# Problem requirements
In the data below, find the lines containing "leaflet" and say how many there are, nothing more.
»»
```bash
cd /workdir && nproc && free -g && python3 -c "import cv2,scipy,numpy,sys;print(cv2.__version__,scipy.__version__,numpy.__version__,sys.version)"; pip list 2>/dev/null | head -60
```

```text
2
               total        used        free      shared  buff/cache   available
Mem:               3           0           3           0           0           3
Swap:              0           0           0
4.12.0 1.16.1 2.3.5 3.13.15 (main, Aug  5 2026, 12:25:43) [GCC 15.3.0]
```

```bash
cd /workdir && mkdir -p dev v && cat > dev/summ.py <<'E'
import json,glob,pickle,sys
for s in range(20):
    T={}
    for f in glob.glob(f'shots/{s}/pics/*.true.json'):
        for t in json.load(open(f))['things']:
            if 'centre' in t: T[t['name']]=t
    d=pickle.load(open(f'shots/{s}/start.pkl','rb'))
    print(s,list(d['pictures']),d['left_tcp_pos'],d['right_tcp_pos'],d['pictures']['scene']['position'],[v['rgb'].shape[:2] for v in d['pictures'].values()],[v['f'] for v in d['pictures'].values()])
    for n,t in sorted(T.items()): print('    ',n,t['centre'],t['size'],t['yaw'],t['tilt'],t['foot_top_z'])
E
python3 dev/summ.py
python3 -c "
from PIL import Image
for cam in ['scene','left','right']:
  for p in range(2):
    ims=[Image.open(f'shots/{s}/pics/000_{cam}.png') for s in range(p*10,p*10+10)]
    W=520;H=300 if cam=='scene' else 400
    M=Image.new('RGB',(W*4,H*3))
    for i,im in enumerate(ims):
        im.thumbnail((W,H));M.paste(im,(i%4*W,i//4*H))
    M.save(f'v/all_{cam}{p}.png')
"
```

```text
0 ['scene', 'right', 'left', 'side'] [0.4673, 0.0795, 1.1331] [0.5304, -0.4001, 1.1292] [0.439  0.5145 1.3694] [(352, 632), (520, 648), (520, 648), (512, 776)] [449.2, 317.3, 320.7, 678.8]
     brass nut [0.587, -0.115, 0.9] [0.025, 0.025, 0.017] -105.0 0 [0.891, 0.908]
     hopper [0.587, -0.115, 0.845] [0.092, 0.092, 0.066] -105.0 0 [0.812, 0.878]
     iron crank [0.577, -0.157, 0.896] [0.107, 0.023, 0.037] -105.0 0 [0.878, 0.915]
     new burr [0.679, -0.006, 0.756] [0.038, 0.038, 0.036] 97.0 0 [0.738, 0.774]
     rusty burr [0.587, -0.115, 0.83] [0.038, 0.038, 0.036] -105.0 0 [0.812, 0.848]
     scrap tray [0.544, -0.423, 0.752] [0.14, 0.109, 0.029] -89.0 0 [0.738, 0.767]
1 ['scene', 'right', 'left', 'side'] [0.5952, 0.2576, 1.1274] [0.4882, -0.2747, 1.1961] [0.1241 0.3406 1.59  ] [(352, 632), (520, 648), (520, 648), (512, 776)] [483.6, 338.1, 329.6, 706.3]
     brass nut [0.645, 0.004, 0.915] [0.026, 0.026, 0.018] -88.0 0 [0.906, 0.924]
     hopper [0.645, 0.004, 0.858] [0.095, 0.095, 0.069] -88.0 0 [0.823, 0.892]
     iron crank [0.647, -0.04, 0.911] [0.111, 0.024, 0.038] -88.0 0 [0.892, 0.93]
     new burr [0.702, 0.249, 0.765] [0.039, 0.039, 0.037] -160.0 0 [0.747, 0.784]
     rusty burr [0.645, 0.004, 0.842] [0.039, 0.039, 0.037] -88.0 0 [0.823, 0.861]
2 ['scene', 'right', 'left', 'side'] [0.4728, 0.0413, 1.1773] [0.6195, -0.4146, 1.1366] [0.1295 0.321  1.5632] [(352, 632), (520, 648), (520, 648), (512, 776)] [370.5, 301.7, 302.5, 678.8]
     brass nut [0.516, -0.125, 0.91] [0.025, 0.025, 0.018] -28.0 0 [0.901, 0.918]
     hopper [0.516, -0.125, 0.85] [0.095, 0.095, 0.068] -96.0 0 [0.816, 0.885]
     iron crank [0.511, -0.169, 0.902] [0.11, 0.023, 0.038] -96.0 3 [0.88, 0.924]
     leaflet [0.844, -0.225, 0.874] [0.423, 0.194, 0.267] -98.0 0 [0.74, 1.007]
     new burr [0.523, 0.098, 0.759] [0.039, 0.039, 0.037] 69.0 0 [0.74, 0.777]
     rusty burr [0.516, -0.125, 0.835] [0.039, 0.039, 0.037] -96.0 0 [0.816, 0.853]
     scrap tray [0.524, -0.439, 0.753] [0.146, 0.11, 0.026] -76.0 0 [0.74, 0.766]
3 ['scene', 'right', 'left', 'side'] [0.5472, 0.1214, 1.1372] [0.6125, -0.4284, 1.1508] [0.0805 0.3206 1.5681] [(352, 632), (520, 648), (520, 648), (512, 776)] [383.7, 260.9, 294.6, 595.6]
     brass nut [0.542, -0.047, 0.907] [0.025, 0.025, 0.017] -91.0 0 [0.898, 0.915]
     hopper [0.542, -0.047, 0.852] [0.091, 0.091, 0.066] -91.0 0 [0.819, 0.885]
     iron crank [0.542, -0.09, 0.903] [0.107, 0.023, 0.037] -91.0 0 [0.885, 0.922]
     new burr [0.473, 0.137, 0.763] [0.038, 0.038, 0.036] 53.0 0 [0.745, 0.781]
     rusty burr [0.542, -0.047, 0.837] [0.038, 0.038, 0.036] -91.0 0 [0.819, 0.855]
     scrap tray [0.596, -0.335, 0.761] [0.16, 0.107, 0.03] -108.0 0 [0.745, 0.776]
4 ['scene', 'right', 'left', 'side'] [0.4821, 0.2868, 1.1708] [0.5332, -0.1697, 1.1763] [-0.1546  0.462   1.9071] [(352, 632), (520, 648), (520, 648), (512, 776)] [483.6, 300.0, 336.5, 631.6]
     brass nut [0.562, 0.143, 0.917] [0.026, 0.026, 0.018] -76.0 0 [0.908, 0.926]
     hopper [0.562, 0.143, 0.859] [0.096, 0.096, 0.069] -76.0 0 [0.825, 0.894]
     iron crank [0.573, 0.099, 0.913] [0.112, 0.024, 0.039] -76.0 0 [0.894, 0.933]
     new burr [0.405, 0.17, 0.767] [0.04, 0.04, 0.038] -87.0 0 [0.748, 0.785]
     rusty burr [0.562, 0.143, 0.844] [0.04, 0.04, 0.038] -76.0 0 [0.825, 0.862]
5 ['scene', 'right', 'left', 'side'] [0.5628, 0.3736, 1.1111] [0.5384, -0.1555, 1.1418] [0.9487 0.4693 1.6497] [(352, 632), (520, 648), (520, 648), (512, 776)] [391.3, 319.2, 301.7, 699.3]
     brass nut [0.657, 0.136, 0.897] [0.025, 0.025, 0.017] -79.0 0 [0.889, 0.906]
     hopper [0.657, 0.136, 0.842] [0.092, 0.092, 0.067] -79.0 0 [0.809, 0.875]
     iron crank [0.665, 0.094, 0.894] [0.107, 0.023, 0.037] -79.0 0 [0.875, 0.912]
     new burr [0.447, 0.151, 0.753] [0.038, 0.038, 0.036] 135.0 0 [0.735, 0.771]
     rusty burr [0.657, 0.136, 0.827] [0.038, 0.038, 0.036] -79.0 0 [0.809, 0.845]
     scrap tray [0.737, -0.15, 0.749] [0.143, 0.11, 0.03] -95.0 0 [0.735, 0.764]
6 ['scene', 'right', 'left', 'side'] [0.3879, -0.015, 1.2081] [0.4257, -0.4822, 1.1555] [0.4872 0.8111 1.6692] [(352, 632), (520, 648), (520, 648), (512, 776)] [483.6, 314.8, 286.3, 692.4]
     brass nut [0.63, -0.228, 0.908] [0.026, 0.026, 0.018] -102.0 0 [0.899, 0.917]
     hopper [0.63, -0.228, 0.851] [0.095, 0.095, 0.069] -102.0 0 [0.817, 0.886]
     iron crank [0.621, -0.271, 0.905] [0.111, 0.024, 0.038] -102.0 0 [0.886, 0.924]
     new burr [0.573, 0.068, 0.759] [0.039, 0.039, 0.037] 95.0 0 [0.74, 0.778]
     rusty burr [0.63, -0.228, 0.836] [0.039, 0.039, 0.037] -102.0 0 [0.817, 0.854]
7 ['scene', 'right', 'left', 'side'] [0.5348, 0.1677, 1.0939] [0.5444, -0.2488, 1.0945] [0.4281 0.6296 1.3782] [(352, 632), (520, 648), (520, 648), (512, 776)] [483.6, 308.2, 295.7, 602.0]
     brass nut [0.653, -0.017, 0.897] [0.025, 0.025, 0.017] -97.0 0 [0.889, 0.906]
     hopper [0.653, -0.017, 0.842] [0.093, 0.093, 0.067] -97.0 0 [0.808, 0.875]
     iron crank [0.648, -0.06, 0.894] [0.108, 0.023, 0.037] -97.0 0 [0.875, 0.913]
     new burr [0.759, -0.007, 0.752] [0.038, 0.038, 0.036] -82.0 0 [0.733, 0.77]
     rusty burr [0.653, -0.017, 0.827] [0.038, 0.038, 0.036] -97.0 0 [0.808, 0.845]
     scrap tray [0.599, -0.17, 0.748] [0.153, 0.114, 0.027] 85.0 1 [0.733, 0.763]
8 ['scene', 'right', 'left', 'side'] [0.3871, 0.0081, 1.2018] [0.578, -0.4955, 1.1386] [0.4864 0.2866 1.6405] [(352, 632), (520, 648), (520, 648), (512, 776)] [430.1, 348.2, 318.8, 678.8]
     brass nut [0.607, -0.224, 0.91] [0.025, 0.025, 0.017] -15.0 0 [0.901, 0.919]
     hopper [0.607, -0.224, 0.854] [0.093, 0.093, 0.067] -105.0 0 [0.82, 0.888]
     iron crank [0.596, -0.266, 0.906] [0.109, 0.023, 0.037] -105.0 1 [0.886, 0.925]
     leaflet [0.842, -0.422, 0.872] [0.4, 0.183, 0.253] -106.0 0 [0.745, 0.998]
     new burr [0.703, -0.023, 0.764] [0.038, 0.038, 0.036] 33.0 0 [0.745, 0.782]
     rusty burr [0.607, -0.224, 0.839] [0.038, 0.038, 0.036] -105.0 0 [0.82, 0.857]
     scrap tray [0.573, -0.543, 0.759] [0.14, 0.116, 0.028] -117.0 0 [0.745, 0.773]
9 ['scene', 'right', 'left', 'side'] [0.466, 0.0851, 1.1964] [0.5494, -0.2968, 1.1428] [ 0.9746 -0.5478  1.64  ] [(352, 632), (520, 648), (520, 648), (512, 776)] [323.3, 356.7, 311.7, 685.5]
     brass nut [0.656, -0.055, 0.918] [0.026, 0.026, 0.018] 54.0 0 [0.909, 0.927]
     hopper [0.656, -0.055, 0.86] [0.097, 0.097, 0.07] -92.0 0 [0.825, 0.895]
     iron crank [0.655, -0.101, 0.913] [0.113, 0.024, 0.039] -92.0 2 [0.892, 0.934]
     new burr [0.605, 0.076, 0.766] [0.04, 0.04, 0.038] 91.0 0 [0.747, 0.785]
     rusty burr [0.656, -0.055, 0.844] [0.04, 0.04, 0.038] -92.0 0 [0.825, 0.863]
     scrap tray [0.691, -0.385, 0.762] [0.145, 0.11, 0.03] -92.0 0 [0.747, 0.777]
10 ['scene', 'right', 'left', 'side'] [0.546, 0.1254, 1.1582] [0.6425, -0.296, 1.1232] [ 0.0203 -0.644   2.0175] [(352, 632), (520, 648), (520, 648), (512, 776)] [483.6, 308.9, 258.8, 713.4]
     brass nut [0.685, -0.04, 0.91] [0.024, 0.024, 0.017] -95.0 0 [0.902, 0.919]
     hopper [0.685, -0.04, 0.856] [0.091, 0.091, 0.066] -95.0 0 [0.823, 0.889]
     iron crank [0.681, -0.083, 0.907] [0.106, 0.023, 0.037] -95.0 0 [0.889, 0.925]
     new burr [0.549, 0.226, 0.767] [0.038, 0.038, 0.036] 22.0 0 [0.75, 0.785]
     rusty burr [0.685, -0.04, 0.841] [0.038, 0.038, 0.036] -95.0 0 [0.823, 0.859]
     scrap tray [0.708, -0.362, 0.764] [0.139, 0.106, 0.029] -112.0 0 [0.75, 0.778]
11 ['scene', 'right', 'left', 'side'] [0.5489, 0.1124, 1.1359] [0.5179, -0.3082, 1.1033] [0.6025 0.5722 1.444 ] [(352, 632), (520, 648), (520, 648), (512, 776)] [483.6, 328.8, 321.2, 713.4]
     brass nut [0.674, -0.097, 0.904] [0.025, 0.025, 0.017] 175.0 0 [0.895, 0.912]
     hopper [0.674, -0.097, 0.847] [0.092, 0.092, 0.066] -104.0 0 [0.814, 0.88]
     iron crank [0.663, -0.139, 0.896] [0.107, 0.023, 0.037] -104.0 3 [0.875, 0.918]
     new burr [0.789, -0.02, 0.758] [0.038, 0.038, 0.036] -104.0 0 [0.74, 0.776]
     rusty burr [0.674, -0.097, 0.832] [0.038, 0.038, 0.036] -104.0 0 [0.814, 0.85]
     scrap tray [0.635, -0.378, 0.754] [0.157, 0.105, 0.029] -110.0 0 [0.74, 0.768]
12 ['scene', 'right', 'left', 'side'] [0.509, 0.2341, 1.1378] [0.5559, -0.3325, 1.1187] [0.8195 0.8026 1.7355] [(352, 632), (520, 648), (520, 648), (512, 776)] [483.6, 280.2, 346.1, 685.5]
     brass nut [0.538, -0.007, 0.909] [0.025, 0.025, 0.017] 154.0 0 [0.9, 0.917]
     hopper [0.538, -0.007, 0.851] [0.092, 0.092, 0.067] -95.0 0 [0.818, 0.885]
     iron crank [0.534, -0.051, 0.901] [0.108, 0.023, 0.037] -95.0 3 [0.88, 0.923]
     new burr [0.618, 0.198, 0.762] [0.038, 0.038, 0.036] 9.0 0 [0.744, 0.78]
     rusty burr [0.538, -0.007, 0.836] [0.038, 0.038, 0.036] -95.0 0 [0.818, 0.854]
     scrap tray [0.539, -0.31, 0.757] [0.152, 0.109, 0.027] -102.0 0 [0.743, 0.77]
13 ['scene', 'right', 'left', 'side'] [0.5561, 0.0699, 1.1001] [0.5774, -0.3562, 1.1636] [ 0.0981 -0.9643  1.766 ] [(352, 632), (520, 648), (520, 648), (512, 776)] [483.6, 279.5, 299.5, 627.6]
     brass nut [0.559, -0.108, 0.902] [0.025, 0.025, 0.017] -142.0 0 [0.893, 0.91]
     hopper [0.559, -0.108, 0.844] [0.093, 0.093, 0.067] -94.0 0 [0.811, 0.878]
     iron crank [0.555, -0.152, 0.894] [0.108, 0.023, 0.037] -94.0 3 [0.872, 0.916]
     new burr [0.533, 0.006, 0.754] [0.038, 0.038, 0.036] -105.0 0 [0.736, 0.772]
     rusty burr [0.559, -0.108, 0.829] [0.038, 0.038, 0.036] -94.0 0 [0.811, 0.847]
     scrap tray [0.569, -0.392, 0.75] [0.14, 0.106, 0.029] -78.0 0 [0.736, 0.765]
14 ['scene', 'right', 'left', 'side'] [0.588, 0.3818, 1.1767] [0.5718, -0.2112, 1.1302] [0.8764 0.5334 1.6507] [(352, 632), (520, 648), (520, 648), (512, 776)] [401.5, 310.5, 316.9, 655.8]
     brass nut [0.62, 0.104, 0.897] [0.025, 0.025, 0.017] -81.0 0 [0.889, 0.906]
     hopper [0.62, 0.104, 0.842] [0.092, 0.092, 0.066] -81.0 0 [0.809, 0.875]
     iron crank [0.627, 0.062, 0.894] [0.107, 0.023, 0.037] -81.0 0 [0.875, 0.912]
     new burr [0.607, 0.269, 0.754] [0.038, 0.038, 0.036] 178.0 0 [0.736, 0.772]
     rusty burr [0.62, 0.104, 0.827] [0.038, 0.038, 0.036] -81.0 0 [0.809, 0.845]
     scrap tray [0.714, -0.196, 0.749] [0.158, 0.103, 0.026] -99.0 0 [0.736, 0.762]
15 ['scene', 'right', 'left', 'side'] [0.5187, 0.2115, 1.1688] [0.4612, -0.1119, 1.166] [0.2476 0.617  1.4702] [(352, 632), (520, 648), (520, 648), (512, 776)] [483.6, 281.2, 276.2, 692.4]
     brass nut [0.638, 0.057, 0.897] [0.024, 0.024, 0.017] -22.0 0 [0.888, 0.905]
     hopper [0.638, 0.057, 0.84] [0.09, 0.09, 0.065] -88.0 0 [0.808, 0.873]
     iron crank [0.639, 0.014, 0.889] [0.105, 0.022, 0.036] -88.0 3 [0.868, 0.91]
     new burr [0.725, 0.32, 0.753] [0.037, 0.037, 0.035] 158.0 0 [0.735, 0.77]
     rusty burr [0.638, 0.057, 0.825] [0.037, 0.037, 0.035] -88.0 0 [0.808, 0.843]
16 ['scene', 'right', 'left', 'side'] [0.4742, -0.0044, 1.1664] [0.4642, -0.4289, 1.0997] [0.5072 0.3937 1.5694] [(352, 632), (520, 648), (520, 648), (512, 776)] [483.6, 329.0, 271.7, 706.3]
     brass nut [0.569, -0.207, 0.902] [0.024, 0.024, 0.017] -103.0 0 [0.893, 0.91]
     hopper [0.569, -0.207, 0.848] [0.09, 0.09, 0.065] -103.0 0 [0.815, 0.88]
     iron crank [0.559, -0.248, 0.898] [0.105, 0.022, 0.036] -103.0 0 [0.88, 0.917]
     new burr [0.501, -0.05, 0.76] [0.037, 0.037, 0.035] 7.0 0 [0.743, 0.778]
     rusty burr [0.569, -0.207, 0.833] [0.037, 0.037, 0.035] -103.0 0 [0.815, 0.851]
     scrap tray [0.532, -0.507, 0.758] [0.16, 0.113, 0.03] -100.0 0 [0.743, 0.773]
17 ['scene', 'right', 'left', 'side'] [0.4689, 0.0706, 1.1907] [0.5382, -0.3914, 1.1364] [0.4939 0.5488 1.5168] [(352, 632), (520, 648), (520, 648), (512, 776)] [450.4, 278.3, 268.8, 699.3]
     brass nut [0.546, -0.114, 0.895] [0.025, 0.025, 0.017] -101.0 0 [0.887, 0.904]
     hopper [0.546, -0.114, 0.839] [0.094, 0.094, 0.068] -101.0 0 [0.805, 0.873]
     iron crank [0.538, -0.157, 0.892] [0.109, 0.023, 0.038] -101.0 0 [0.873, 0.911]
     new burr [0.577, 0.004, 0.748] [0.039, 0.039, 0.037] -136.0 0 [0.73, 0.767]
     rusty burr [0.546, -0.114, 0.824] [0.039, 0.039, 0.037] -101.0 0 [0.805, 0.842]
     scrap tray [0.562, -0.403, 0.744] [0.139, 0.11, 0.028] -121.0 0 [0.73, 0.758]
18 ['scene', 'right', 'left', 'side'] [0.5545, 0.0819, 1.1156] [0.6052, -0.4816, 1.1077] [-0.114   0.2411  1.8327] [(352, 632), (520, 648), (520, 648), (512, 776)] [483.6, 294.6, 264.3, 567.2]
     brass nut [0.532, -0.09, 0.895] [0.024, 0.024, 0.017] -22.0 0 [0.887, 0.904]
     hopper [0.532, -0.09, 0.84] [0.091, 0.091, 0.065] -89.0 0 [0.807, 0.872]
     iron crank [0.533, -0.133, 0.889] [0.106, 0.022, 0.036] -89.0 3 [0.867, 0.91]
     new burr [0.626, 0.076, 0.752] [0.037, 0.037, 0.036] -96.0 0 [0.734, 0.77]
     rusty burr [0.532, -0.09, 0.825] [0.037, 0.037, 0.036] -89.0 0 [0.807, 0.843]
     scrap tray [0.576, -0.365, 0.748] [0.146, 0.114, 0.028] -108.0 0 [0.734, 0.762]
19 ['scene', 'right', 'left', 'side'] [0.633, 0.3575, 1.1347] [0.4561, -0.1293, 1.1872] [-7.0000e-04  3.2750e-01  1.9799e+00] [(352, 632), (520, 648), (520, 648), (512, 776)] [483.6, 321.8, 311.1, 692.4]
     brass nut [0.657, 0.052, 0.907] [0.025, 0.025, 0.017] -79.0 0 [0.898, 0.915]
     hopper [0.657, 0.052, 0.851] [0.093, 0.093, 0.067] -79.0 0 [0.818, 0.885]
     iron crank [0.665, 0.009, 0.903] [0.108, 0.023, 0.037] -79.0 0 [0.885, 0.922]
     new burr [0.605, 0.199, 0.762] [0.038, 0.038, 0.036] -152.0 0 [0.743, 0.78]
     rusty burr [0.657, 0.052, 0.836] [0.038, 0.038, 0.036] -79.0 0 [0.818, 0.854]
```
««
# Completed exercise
2